20. General 20.1. Nothing in this Agreement is intended to confer on a person any right to enforce any term of this Agreement which that person would not have had but for the Contract (Rights of Third Parties) Act 1999. 20.2. You are not entitled to transfer or assign this Agreement without Zenstores’s prior written consent. Zenstores may assign, sub-contract or sub-let this Agreement or any part thereof. 20.3. All disputes between the parties arising out of or relating to this Agreement or the breach, termination or validity thereof shall be referred by either party in writing, first to each party’s representative. The representatives shall meet and attempt to resolve the dispute within a period of thirty (30) working days from the date of referral of the dispute to them. 20.4. All notices in relation to this Agreement must be in English, in writing, addressed to the other party and sent to your address set out on your Order Form or to firstname.lastname@example.org (as applicable) or such other address as either party has notified the other in accordance with this clause. All notices shall be deemed to have been given on receipt as verified by written or automated receipt or electronic log (as applicable). All other notices must be in English, in writing, addressed to the other party's primary contract and sent to their then current portal address or email address. 20.5. Subject to clause 15.1, this Agreement and any Order Form sets out all terms agreed between the parties and supersedes and extinguishes all previous agreements, representations, misrepresentations, arrangements and understandings between the parties, whether written or oral, relating to its subject matter. 20.6. Each party acknowledges that, in entering into this Agreement it has not relied on, and shall have no right or remedy in respect of, any statement, misrepresentation, representation or warranty (whether made negligently or innocently) and whether made by either party, orally or in writing, prior to the execution of this Agreement and not expressly set out in this Agreement or any Order Form.

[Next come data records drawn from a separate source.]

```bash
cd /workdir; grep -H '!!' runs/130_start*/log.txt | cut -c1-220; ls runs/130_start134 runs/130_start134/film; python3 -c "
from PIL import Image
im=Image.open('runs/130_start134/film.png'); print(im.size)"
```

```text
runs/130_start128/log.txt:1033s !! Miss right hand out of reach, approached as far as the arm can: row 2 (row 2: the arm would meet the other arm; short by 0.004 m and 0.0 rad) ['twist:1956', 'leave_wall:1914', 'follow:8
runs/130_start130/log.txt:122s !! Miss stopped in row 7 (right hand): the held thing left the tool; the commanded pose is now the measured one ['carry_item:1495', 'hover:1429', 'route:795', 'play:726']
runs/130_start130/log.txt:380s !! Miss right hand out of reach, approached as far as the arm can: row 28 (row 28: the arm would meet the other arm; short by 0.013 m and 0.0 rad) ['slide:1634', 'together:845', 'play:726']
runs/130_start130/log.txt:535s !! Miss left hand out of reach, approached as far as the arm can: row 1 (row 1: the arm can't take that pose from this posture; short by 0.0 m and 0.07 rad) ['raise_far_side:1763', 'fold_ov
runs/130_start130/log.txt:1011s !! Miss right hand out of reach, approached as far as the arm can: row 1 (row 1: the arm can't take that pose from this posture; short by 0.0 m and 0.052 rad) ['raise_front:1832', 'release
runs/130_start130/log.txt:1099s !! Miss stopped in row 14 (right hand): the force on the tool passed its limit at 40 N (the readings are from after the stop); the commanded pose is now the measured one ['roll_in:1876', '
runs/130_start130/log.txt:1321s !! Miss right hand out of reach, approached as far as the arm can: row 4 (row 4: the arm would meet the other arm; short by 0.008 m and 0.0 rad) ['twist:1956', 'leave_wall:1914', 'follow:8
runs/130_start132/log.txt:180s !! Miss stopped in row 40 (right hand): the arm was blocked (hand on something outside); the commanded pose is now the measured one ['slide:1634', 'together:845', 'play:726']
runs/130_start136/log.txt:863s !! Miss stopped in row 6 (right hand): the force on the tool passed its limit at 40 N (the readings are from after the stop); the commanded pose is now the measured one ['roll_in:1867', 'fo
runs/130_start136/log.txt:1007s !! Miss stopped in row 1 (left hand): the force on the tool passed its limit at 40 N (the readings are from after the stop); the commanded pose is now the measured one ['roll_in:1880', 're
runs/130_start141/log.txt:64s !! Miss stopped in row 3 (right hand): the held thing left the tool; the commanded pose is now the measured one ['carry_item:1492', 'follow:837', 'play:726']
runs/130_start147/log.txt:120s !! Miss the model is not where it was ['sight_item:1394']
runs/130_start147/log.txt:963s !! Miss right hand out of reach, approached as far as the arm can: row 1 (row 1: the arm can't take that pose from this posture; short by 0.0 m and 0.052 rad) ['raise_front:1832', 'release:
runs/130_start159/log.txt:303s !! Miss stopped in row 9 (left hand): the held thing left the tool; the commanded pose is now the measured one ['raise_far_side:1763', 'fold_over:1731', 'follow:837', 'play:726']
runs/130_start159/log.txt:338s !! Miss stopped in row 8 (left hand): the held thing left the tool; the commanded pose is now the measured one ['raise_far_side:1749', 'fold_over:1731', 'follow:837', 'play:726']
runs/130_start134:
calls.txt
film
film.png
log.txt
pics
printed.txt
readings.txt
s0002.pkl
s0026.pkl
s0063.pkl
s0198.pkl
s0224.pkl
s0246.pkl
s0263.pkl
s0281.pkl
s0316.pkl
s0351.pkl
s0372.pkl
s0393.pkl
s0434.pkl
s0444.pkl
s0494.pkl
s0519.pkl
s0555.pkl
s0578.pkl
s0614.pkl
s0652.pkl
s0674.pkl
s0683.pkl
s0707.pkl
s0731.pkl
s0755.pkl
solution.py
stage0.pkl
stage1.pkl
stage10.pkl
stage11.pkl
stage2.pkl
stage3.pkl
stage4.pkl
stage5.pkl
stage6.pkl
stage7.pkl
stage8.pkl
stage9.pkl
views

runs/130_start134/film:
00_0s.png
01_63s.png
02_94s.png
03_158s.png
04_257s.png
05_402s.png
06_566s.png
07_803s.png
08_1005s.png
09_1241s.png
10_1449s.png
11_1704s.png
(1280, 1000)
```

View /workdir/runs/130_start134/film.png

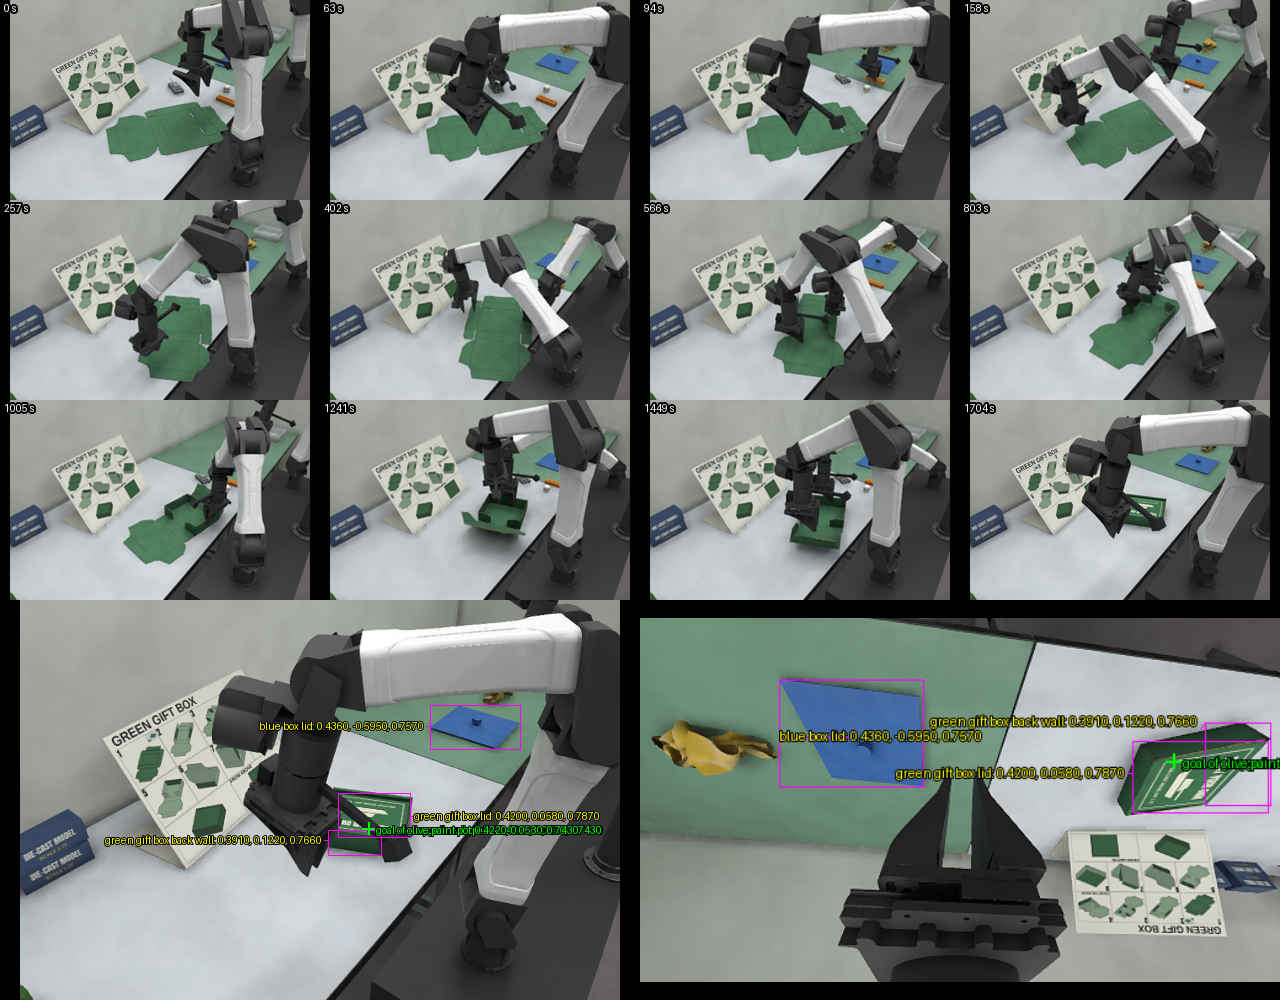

21. Governing Law 21.1. This Agreement shall be governed by and construed in accordance with the laws of England and each party hereby irrevocably submits to the exclusive jurisdiction of the English Courts. Notwithstanding the foregoing nothing herein shall preclude either party from seeking injunctions from any court of competent jurisdiction in order to protect its intellectual property rights or confidential information.